I think the authors of the Penn State study did an excellent job trying to get value out of an existing database. While I believe they greatly under-reported the uncertainty of their analysis by not having distributions on a lot of their assumptions, they communicated their assumptions and the sensitivity of their conclusions clearly within the scientific community. Moreover, they make a number of testable predictions, and encourage these tests to be run. The University press release drops most of the details, as press releases tend to. The headline number of 8.7 million infections is then picked up by other outlets. Journalists and bloggers then helpfully add their own analysis to this 8.7 million number, without going back to the original source and understanding the assumptions behind it. 

I believe the 8.7 million number should be treated as interesting, if true.

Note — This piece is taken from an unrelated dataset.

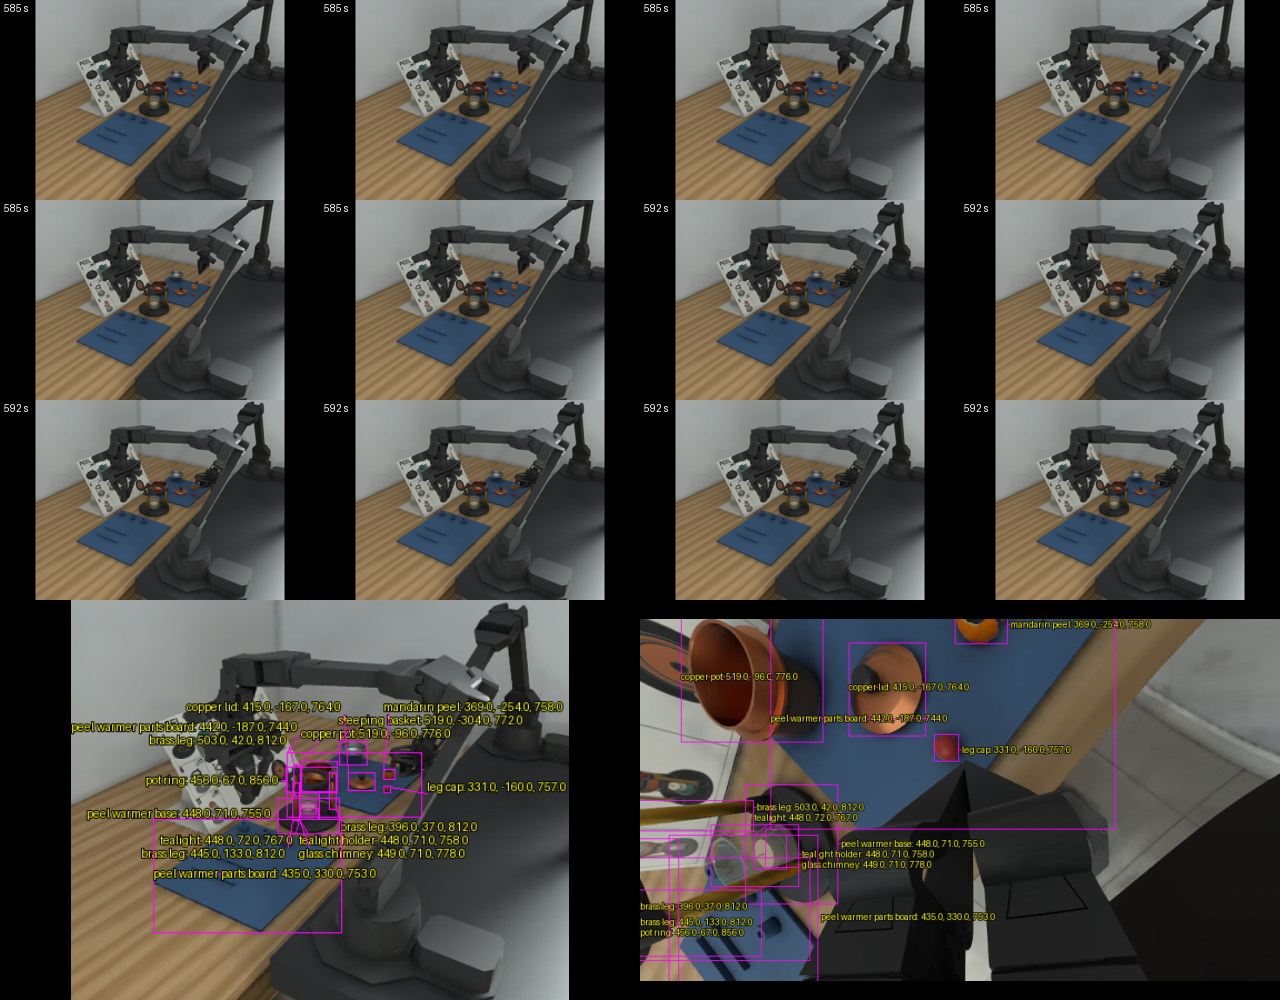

I could as easily argue for a number closer to 500,000 (drop a factor of 3 for people without ILI being less likely to seek medical care in a pandemic; drop a factor of 4 for people with ILI being much more likely to seek medical care in a pandemic focused on ILI, and put in another 50% for non-representative samples, physicians seeing fewer than 20.2 patients/day, and \lambda being mis-estimated). The New York State study was not conducted on a randomly sampled population, so I'm hesitant to draw any conclusion from it. Until we are testing random samples of the population, we will not have a good way of estimating the true rate of COVID in the population.